Wednesday, October 24, 2012

Wait a Minute... Who are Street Style Bloggers Anyway?

Complex Magazine's List of "Must Know" Street Style Bloggers circa 2010. Notice they are (nearly) all dudes.
Who gets to count as a street style blogger? Sounds like an easy question to answer, but I'm not so sure it is. Certainly anyone who posts pictures of stylish people "on the streets" has a good case to make that they are one. But what about those people who take pictures at nighttime events, like, say, The Cobra Snake or Last Night's Party? What about people who take pictures of style stars outside fashion shows? Those shots are taken, technically, on the street, but is it the same street as the one the rest of us walk? What about people who repost street style pictures on their Tumblr pages? Do you have to produce original content to be a street style blogger? That requirement is not in place for most other types of style bloggers. Why would it be important for street style ones? And what about people who take street style pictures professionally for magazines and websites? Are they still street style bloggers? Is there a threshold of success after which one transitions away from being a blogger? Must you still be an "amateur" to be one? Neither, for instance, Scott Schuman nor Adam Katz Sinding (whose blog Le 21éme Arrondissement's tagline is now officially "This is NOT a street style blog"), consider themselves bloggers. They both use the word "website" to describe their medium. And yet they still maintain sites that others recognize as street style blogs. Can you be a street style blogger, then, against your own will?

The French "sociologist of science" Bruno Latour has rather forcefully argued that groups are not matter-of-fact social units out there in the real world waiting to be identified — and categorized — by appropriately trained social scientists. Groups, rather, can only be said to exist to the extent that various parties work to make them exist. They are temporary assemblages whose stability fundamentally depends on the actions of group-making in which their members participate. So... unless street style bloggers are acting as a group, defining their parameters, casting nets of interaction, forging themselves into being, etc, etc, there is no such thing as the "street style blogger" per se, at least, not as an identity to occupy and live through.  

But street style bloggers, of course, aren't the only ones who lend meaning to the category of "street style bloggers." There are also blog readers, fashion brands, magazines, amalgamated street style websites like Street Style News and Refinery 29, not to mention the people depicted on street style blogs. All of these are parties with some stake in street style bloggers existing as a category. All of these are part of the collective of actors who bring street style bloggers into being. In their own ways, they also contribute to the form and content of street style blogs. Street style bloggers never act alone. At the very least, you can't have a street style blog without people to depict. And those people are not passive recipients of the bloggers' vision. They dress up. They pose. They leave comments on the bloggers' website. They help shape their own expression through the medium of the street style blog. 
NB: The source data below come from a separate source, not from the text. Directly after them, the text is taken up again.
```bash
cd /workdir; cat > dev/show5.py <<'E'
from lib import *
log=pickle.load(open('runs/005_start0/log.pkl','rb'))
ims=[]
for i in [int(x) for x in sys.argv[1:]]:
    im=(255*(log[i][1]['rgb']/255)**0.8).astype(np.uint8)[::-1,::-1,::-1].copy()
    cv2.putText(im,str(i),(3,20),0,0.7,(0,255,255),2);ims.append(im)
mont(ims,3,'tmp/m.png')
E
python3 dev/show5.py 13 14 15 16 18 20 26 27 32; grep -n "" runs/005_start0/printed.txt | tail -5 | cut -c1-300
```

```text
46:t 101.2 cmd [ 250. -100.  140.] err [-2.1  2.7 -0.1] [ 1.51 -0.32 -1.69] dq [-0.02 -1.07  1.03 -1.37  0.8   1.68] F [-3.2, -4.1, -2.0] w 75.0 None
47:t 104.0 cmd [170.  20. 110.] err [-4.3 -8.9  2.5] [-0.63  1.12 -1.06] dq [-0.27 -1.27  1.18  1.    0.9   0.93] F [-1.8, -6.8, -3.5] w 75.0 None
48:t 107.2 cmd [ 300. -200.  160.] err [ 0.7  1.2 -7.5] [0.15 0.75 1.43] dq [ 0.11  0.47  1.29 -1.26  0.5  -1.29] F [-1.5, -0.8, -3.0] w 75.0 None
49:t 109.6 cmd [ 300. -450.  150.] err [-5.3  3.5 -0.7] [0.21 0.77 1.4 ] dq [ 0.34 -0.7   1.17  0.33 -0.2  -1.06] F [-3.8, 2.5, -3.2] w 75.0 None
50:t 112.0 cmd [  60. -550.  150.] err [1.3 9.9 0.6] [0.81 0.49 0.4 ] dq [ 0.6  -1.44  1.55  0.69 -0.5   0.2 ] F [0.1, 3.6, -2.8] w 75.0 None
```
Which brings me to a recent experience I had. The other day I had my first negative reaction from one of the people I posted. That person, whether rightly or wrongly, felt that I had misrepresented them and cast them in a negative light. This caught me, I have to say, by surprise, and I changed the post immediately, so that it was a little less flippant and a little more positive. It had not occurred to me that someone might take my comments the way this person had. To be blunt, I felt like an asshole. But also I felt a little hesitant to change the tone of the post too much. After all, bloggers' stock in trade is their honest self-representation. If it becomes too apparent that they are catering to someone else's interests, be it readers, brands, or even the subjects of their posts, they lose their credibility as a blogger. So while street style bloggers are beholden to all sorts of other interests, they maintain a uniquely defined relationship with their own. The question is: how do they know what those interests are? We talk a lot about staying true to ourselves, but those selves we are being true to are much more slippery than we care to admit. Are you sure you could tell your own interests from those of the brands you partner with? Are you sure you could tell your own opinions from those of the groups you belong to? And are your sure the things you like and relate to are of your own choosing? Are you show the parties with whom you have to contend are not influencing your reading of such things from the start?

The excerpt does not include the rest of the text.